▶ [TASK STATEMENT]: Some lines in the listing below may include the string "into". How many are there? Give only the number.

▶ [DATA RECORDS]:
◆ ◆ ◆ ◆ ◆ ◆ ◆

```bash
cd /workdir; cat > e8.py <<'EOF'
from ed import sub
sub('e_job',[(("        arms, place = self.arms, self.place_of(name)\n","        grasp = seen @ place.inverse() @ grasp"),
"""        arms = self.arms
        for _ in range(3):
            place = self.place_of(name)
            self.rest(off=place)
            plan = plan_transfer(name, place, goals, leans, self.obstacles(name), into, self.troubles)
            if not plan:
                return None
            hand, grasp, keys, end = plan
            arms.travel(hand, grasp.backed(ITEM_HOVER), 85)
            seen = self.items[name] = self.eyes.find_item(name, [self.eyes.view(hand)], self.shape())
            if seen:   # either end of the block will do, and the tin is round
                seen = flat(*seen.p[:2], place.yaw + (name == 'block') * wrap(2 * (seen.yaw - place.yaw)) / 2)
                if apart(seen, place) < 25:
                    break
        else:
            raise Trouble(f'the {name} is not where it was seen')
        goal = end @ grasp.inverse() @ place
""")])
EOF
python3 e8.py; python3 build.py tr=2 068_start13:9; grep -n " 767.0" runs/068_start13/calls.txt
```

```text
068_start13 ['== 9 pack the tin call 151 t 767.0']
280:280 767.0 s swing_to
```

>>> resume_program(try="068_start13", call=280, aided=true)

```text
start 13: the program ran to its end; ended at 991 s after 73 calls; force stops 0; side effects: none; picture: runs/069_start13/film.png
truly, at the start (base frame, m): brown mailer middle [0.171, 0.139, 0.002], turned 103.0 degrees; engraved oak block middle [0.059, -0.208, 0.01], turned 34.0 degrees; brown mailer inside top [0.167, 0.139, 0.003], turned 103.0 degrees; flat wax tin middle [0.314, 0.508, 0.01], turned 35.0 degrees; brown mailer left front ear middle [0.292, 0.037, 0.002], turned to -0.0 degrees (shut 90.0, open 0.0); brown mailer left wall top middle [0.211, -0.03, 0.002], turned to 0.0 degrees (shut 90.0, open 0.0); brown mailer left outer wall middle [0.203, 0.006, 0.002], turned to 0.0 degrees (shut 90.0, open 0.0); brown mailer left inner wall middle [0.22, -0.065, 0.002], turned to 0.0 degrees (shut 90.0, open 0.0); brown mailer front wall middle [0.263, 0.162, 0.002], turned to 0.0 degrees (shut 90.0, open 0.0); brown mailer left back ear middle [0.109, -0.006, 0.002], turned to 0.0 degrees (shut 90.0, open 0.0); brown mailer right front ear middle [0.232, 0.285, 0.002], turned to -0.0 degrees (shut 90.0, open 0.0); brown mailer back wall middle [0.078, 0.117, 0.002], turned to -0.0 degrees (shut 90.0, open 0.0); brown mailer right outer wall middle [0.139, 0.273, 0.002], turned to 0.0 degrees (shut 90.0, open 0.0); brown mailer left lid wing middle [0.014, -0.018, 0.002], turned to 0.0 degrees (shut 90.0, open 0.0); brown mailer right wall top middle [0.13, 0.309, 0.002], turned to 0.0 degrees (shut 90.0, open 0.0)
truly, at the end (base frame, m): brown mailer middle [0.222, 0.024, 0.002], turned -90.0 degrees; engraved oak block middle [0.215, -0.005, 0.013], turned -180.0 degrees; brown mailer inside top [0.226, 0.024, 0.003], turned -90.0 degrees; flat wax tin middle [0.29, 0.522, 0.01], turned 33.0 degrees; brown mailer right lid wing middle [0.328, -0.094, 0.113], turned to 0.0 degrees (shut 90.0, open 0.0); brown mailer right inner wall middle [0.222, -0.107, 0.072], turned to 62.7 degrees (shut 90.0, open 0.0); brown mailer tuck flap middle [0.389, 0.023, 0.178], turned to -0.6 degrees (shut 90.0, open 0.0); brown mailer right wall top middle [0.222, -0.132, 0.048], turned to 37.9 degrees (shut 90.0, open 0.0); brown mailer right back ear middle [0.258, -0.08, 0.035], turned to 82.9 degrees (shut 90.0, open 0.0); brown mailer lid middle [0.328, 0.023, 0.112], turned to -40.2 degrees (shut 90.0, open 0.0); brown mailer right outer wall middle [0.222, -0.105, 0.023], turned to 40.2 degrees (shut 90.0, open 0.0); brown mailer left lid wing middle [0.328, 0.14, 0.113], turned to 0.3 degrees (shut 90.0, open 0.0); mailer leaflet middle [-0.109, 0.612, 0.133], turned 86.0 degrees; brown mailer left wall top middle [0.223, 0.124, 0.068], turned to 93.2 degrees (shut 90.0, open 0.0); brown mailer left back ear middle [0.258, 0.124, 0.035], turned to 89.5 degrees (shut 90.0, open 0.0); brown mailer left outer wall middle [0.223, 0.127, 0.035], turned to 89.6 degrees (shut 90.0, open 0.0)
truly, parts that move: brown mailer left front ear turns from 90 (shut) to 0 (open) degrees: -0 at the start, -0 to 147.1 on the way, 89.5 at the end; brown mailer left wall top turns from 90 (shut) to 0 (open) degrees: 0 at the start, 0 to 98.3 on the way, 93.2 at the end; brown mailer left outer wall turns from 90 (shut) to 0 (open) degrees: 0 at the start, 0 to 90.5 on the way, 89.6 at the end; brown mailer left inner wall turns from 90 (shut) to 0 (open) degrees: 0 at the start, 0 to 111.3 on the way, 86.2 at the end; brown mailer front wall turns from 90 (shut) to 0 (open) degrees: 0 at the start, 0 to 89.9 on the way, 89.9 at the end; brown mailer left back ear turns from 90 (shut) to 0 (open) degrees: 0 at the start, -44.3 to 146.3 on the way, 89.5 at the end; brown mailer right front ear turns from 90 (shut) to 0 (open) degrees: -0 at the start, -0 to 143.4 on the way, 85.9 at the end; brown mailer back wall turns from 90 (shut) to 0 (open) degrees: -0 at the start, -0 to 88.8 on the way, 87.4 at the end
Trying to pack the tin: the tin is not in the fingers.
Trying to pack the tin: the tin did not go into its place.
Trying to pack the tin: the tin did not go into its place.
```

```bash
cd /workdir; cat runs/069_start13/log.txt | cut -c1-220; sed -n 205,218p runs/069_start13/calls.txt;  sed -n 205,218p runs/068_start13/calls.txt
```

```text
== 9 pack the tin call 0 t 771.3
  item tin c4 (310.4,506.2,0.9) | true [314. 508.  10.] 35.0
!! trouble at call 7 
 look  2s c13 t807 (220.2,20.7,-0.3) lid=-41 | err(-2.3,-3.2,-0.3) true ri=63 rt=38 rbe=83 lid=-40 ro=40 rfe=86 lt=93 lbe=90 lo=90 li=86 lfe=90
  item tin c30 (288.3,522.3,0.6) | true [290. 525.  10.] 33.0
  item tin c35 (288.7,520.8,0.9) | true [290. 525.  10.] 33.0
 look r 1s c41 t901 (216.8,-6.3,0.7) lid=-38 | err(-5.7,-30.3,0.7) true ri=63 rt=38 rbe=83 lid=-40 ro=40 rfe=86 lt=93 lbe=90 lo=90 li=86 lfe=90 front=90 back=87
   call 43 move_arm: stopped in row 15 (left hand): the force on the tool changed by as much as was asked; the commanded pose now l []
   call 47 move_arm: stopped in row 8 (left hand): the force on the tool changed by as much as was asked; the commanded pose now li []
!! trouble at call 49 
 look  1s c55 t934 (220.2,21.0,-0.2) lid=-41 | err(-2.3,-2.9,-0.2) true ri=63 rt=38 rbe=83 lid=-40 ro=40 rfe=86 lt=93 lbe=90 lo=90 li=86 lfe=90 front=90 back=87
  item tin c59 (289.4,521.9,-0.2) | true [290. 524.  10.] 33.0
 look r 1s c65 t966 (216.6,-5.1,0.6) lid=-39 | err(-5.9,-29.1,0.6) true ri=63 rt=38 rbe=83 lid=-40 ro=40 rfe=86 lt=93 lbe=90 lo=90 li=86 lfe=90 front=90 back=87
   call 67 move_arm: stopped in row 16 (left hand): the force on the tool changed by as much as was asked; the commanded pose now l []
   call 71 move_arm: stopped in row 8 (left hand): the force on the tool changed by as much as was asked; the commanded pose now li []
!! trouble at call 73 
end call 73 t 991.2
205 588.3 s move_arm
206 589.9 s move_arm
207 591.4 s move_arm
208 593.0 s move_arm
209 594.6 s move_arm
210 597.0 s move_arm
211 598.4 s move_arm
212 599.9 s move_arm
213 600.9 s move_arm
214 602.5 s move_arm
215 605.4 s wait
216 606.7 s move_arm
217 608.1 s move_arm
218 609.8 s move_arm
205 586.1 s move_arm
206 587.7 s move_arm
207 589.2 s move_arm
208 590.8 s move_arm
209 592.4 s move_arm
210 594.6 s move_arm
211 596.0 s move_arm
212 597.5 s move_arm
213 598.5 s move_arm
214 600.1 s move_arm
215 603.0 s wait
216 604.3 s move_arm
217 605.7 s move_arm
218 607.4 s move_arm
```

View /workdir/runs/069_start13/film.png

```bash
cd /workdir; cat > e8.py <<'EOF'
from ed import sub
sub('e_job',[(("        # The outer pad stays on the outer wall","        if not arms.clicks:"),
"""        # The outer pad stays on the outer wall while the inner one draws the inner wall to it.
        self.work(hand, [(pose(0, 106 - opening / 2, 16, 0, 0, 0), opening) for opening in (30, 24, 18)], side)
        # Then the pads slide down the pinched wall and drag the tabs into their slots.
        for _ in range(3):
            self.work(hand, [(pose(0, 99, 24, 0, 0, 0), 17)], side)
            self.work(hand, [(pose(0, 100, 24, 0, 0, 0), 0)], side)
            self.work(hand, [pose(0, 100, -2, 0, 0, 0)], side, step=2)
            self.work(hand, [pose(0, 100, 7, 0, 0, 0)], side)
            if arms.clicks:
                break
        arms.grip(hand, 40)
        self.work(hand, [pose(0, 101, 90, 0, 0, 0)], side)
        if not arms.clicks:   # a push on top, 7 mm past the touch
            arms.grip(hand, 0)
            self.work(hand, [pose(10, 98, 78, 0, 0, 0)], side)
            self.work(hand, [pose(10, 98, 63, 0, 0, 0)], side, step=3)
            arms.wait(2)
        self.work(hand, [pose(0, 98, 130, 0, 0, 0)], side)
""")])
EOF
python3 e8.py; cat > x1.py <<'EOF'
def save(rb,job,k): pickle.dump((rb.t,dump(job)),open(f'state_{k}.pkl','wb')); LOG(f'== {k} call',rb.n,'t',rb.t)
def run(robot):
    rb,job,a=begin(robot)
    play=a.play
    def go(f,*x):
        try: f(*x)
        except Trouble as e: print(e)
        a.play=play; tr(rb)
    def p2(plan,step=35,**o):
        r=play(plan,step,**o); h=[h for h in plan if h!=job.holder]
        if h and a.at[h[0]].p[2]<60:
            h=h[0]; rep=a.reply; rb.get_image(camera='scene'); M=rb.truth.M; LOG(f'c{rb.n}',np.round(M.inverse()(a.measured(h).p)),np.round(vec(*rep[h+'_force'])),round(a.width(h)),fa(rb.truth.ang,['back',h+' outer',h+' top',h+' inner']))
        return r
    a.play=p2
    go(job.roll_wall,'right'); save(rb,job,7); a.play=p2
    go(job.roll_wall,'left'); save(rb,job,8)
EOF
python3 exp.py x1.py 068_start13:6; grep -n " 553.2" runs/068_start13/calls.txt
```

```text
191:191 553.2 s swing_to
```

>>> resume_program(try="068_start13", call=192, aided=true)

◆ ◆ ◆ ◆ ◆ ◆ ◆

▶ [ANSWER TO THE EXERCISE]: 4